A 66-minute version was edited for TV and was released on video and DVD, but this has been superseded by the restored 72-minute version.

Additional actors in the special include Dan Aykroyd as the man who turned down the Rutles, John Belushi as Ron Decline (a parody of Allen Klein), Bill Murray as "Bill Murray the K", Gilda Radner as a reluctant street interviewee, George Harrison as a TV reporter, Mick Jagger and Paul Simon as themselves, Michael Palin as Eric Manchester (a parody of Beatles press agent Derek Taylor), Ron Wood as a biker, Lorne Michaels as a man who wants to merchandise the Rutles, Al Franken and Tom Davis as Ron Decline employees, and many others. It includes actual footage of David Frost and Ed Sullivan taken from TV appearances.

===The Beatles' reaction===

- George Harrison was involved in the project from the beginning. Producer Gary Weis said: "We were sitting around in Eric's kitchen one day, planning a sequence that really ripped into the mythology and George looked up and said, 'We were the Beatles, you know!' Then he shook his head and said, 'Aw, never mind.' I think he was the only one of the Beatles who really could see the irony of it all." Harrison said: "The Rutles sort of liberated me from the Beatles in a way. It was the only thing I saw of those Beatles television shows they made. It was actually the best, funniest and most scathing. But at the same time, it was done with the most love."
- Ringo Starr liked the happier scenes in the film, but felt the scenes that mimicked sadder times hit too close.
- John Lennon loved the film and refused to return the videotape and soundtrack he was given for approval. He told Innes, however, that "Get Up and Go" was too close to the Beatles' "Get Back" and to be careful not to be sued by ATV Music, owners of the Beatles catalogue copyright at the time. The song was consequently omitted from the 1978 vinyl LP soundtrack.
- Paul McCartney, who had just released his own album London Town, always answered "No comment." According to Innes: "He had a dinner at some awards thing at the same table as Eric one night and Eric said it was a little frosty." Idle claimed that McCartney changed his mind because his wife Linda thought it was funny.
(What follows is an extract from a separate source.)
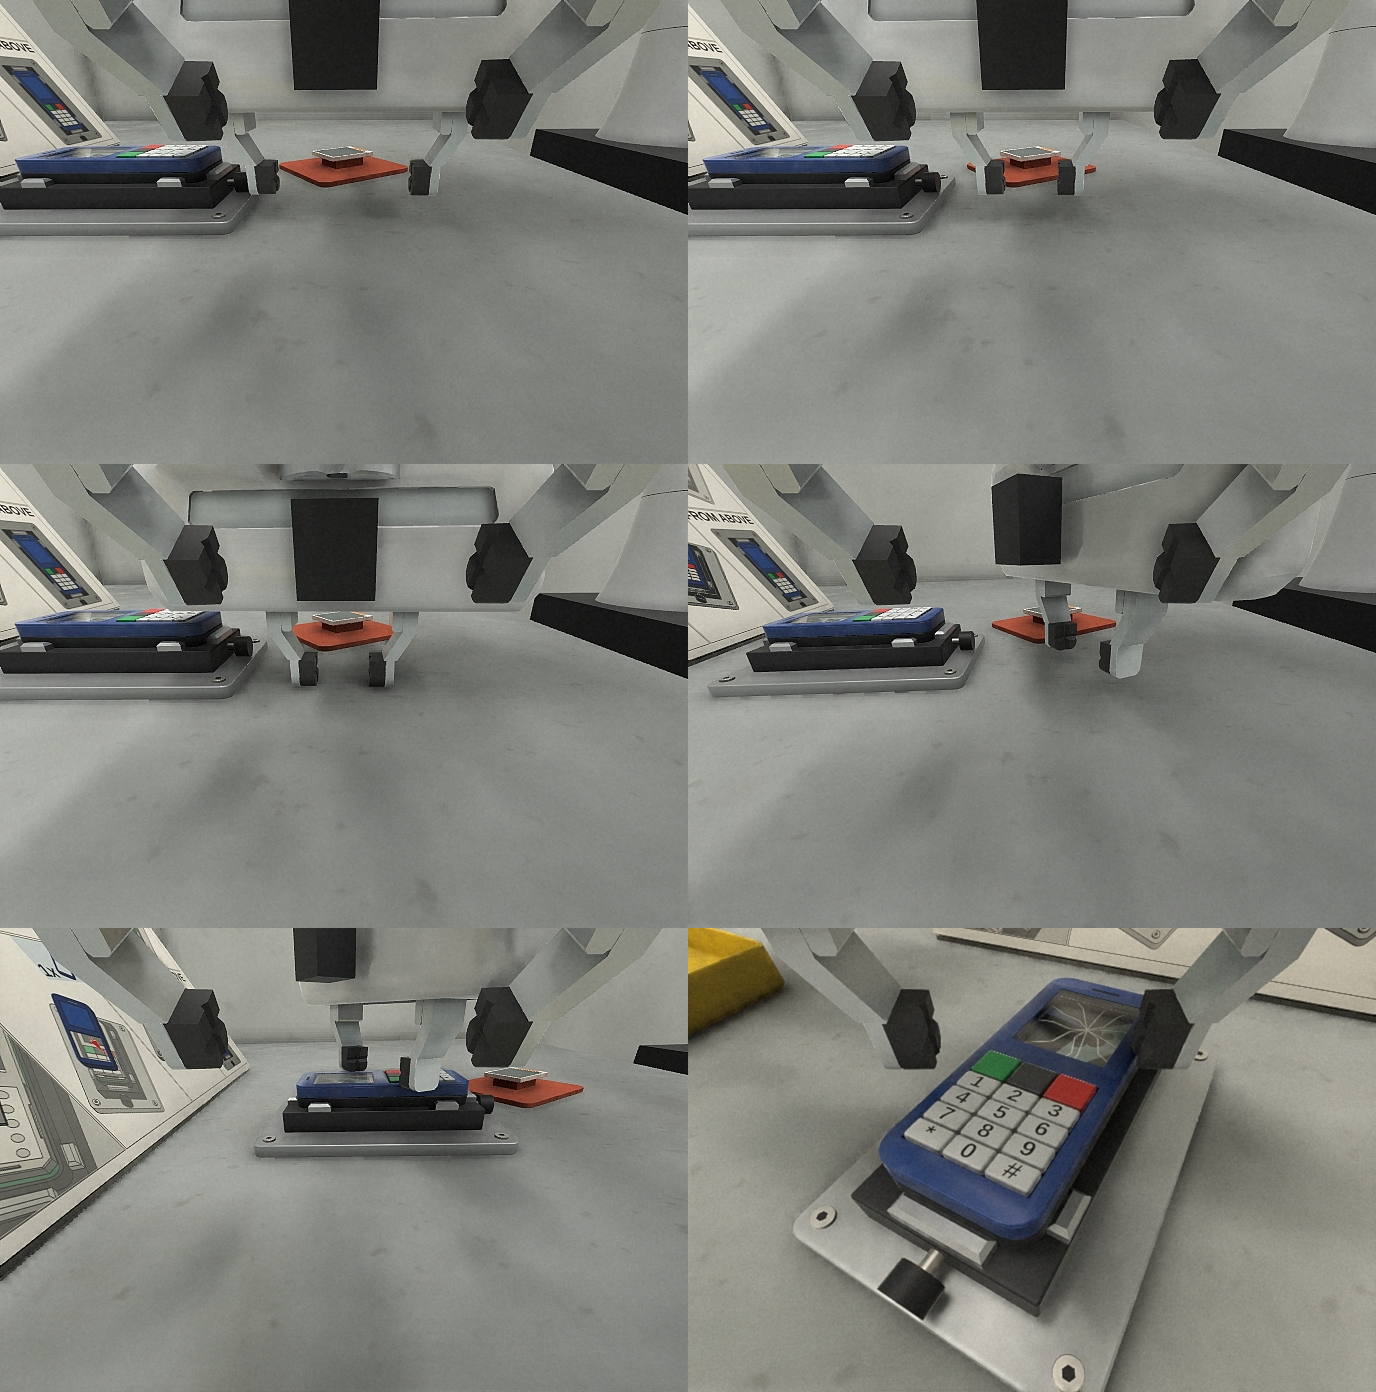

McCartney also warmed up to the film when he learned that Idle was from Wallasey, opposite Liverpool. According to Idle, he said: "Hey, Linda, it's okay, he's a Scouse, he's one of us!"

Idle claims on the All You Need Is Cash DVD commentary track that Harrison and Starr at one point discussed starting a band with Innes and Idle, based on the Beatles' and Rutles' shared and imaginary histories. Harrison and Starr also surprised him and Innes one day by singing a version of the Rutles' "Ouch!"

===Later history===
In 1979, Idle and Fataar issued a single as "Dirk and Stig"—"Ging Gang Goolie" backed with "Mr. Sheene". This was Idle's only appearance on a Rutles-related disc. There were no Rutles projects throughout the 1980s.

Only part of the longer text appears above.